Pages

Saturday, November 23, 2013

Christmas Joy....and pain

So I have been sitting in my bed this morning cruising the internet Pinterest.  I really love Christmas.  Last year was two of my boys' first Christmas with me.  OH MY, did they get to see what Christmas can (and should in my humble opinion) be.  They have already begun the excitement of being able to share the joy with their sister.

Christmas is really a time to remember the gift God gave each of us by sending His son.  What a gift. The Lord sacrifices and our sins forgiven.....now there's the JOY! We can have a restored relationship with our heavenly father because of the sacrifice of Christ.

I have been trying to come up with some great crafts to do together. Which for this crafty-type really isn't much of a challenge.....frankly I think I just overloaded all my Pinterest followers as I think I repinned a hundred things.  You see I can paint, use power tools,  hot glue, glitter, Photoshop, a sewing machine, and a gazillion other things.  And if I haven't done it...I'm not afraid to try it!!  So this morning's quick look-see turned into an hour and a half and lots of early coffee!!    But I had to stop.  Not because I ran out of room, time, or desire to search for more.  But because my heart began to ache.
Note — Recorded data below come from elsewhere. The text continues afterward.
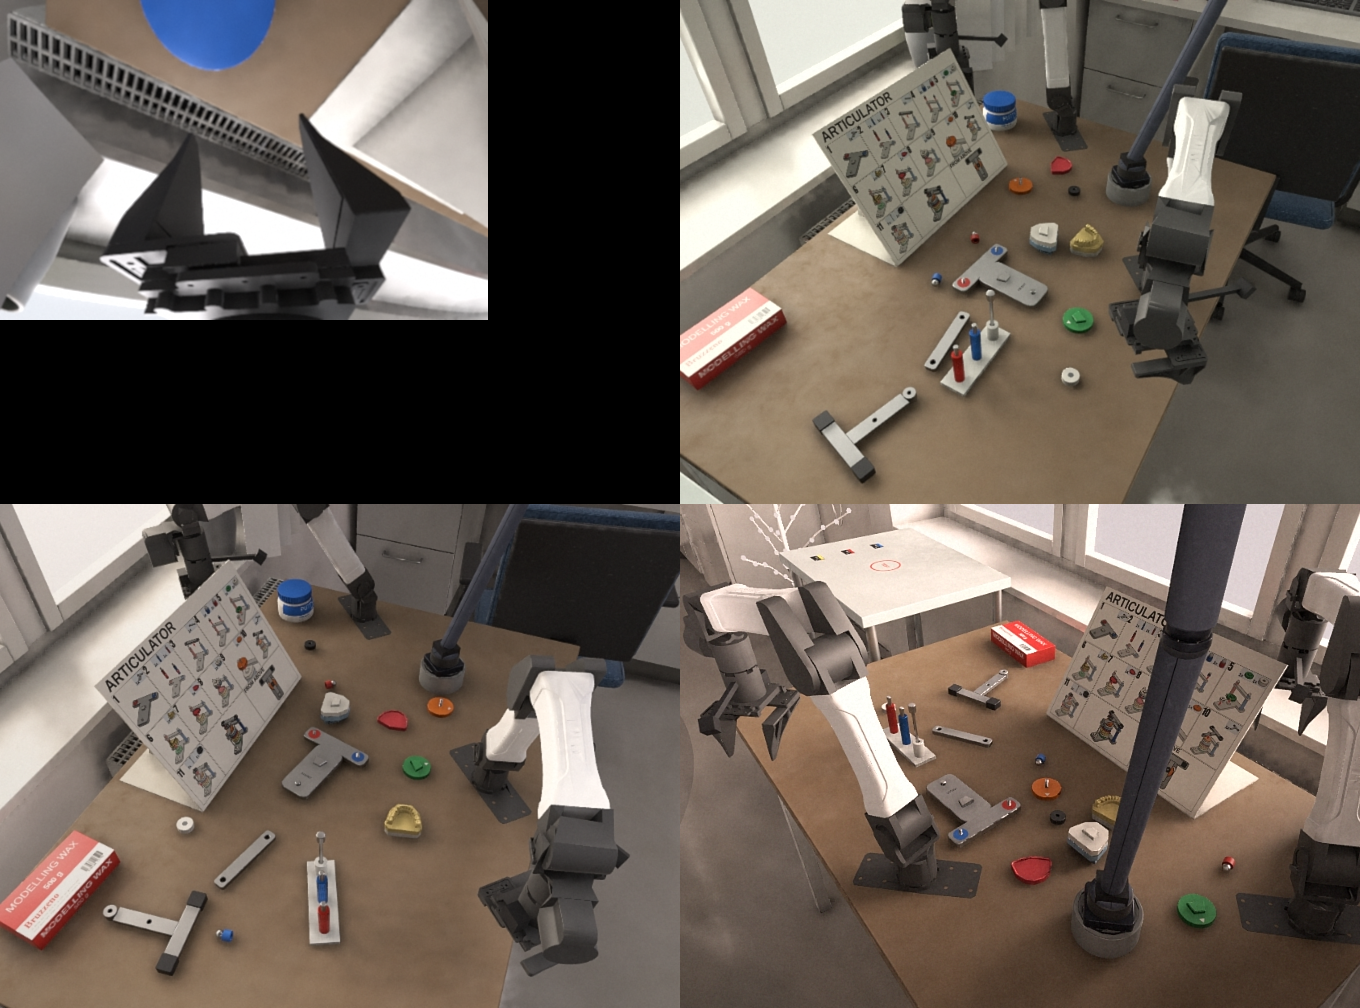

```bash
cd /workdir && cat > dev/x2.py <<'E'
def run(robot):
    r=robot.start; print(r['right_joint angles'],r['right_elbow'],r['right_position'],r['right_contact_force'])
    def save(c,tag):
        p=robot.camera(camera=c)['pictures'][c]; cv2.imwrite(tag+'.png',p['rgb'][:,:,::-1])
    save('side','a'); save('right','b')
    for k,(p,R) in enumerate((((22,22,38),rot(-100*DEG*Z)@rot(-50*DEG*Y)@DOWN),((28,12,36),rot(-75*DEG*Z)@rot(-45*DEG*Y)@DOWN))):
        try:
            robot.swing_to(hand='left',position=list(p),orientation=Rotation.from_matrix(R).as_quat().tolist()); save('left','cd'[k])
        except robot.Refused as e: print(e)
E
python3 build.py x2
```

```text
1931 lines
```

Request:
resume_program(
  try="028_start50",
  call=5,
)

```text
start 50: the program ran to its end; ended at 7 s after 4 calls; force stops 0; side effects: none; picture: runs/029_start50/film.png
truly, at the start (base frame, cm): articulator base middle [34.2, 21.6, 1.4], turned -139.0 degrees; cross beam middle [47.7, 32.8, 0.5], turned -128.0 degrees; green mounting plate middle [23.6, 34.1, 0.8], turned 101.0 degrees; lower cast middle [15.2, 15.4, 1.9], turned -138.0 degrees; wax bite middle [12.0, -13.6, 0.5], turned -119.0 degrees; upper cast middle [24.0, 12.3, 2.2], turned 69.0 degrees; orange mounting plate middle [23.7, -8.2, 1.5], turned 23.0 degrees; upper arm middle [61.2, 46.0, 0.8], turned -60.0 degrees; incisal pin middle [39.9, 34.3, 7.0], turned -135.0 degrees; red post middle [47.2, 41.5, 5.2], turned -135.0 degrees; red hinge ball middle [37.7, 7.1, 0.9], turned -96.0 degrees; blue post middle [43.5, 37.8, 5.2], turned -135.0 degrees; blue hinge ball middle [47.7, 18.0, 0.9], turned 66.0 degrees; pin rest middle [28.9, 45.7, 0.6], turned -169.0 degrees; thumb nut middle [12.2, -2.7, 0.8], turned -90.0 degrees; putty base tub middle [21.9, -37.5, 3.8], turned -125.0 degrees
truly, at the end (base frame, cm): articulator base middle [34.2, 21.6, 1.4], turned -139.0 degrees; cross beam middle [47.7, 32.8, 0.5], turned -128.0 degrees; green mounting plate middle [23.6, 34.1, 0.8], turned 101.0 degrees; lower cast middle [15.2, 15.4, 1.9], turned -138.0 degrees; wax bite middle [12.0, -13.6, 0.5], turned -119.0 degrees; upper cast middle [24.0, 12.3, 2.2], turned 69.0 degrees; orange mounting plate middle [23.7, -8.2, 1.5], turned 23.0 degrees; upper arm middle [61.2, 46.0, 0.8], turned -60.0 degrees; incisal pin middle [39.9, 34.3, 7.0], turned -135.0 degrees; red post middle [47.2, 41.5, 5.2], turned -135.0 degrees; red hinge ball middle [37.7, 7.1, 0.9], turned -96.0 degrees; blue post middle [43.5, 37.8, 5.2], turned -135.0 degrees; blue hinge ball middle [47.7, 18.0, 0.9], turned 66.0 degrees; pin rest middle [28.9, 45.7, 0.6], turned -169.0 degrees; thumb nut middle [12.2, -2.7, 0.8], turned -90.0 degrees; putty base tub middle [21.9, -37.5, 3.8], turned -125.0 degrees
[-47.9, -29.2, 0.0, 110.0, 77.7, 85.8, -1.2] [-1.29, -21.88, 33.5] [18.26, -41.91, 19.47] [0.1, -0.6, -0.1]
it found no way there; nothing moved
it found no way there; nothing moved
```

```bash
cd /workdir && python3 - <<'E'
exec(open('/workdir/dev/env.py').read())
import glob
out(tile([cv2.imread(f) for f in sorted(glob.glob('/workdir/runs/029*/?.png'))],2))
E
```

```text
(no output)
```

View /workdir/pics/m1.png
You see, one of the things I was wanting to do with the kids is a craft for their mom.  In the world of foster care and (open) adoption, it is good to allow the children to maintain these connections.  I want them to be able to give their mom something.  I have come up with a plethora of ideas: picture book, framed photo, Christmas ornament, hand or thumb print crafts, and the list goes on, and on, and on, and on, and........   OK so you get the point.  My dilemma is this: Mom is living in her car.  She had been living in her car for the better part of this year.  So, I am not sure what to make.  I want it to be small enough that she will be able to keep it with her if she chooses and durable so it won't get easily crushed.

Now, the rest of my heart ache comes from knowing that in all the joy of the season....just like many days; it brings my children sadness, pain, unresolved trauma, hurt, fear, unlabeled emotions, all squished in with their happiness and joy.

The journey of foster care is not an easy one.  Not for us parents and not for the children....not for anyone. No matter the role.  I am sure God, even though "He predestined us to adoption as sons through Jesus Christ to Himself, according to the kind intention of His will” (Ephesians 1:5) has to walk through heart-ache and pain....as His children are hurting.